We’ve also listened to feedback and made enhancements to Windows 7 BitLocker to provide a better experience for IT Pros and for end users. One of the simple enhancements we made is to right-click enable the BitLocker protection of a disk volume. Now I can go to Windows Explorer and right click any disk volume, including my removable BitLocker To Go volumes, and encrypt them right there without having to go to the Control Panel.

Another big change was the addition of Data Recovery Agent (DRA) support for all protected volumes. The DRA is a certificate-based data recovery agent that can be utilized to recover the contents of any BitLocker protected volume. Since the group policy settings are separate for Operating System Drives, Fixed Data Drives, and Removable Data Drives, customers have flexibility in how they want to configure their recovery options for the different threats that each separate drive type may experience.
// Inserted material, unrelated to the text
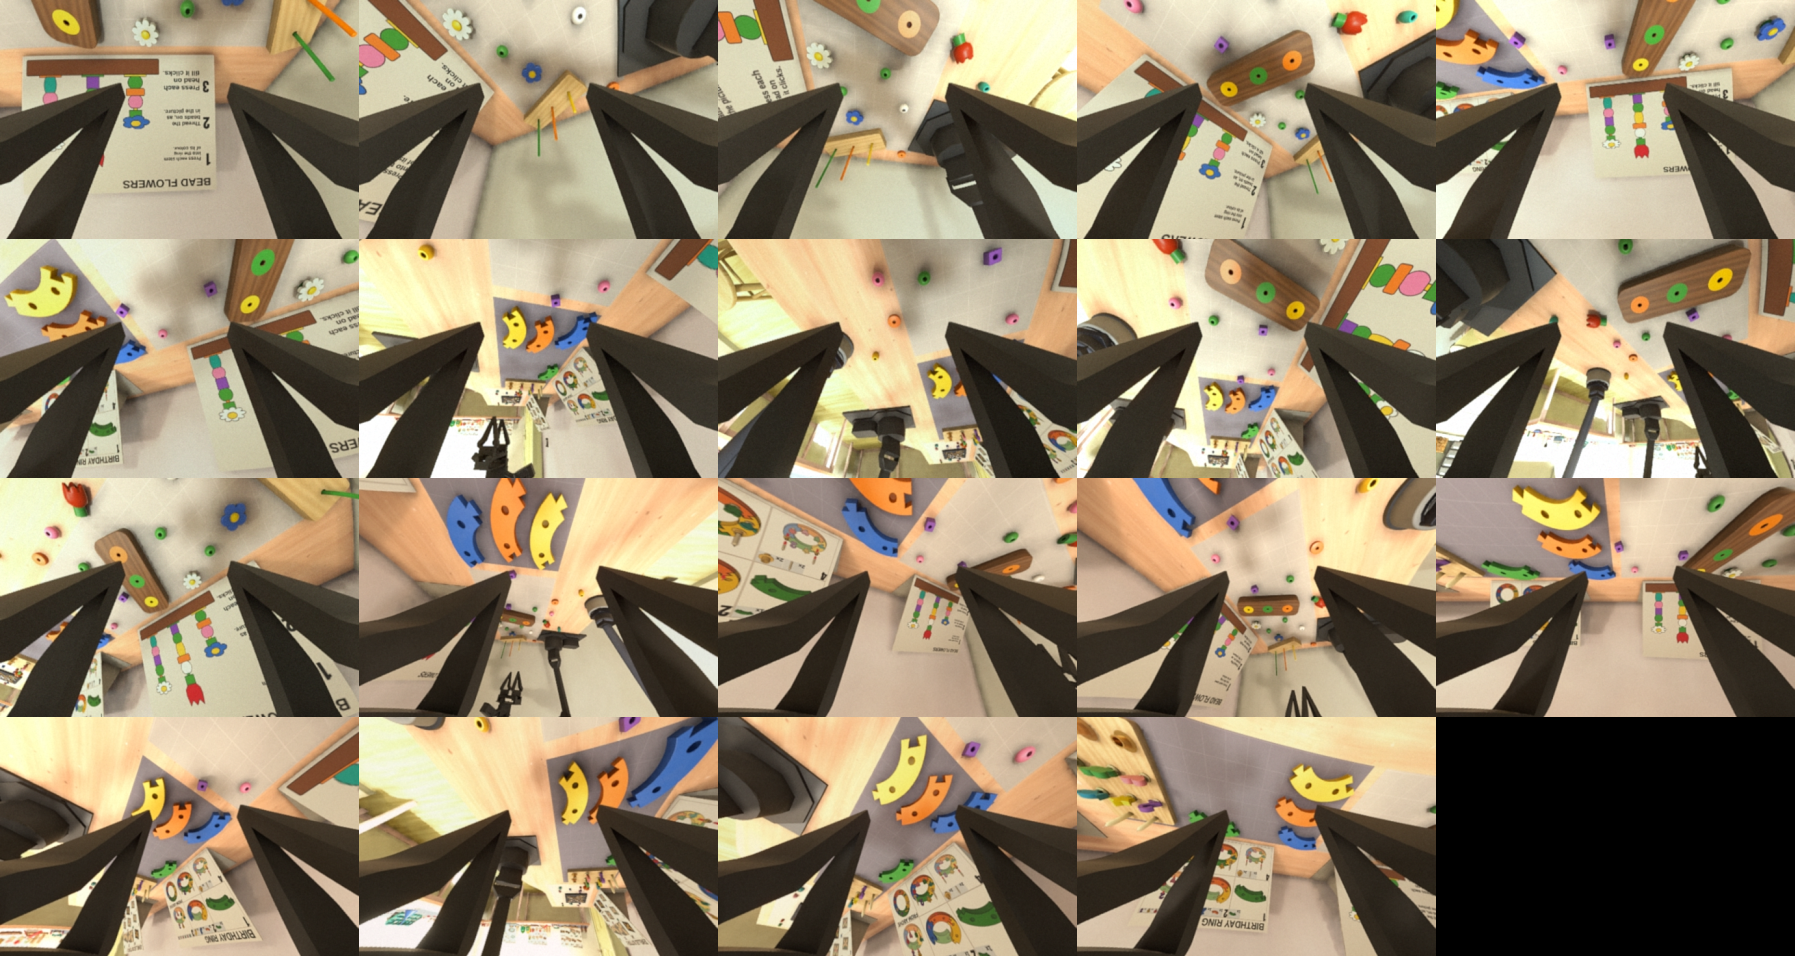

With BitLocker and BitLocker To Go, enterprises can rest assured that their information and data is secure, no matter where their employees are working. I know I feel better knowing my laptop and all of my USB sticks are protected!

Internet Explorer 8

I know folks are more concerned than ever about protecting themselves while online, particularly form identity theft, malware, and other potentially dangerous online threats. I feel like we have done a lot in the platform and the security technologies we have been talking about this week (Firewall, DirectAccess, BitLocker To Go and AppLocker) are a part of the protection equation. But Internet Explorer 8 is also another huge piece of the equation as users spend more time online, in their browsers. IE 8 is the most secure web browser on the market and provides another, vital layer of defense against online threats.

We built upon the phishing protection in Internet Explorer 7 with the SmartScreen Filter, which now adds protection from malware – a threat that is growing significantly faster than phishing.

We also built in support for protecting users against type-1 (or “reflection) Cross-Site Scripting (XSS) attacks. XSS threats try to exploit vulnerabilities in the websites we visit and are quickly becoming one of the most prevalent ways web sites can be compromised. The bad news for you and I is that an XSS attack can help a bad guy steal our usernames and passwords for our online bank accounts or other confidential information. The XSS filter in IE 8 uses heuristics to detect such attacks and, when they are detected, prevent their execution. This should help you and I safe from the most common form of XSS attacks in use today.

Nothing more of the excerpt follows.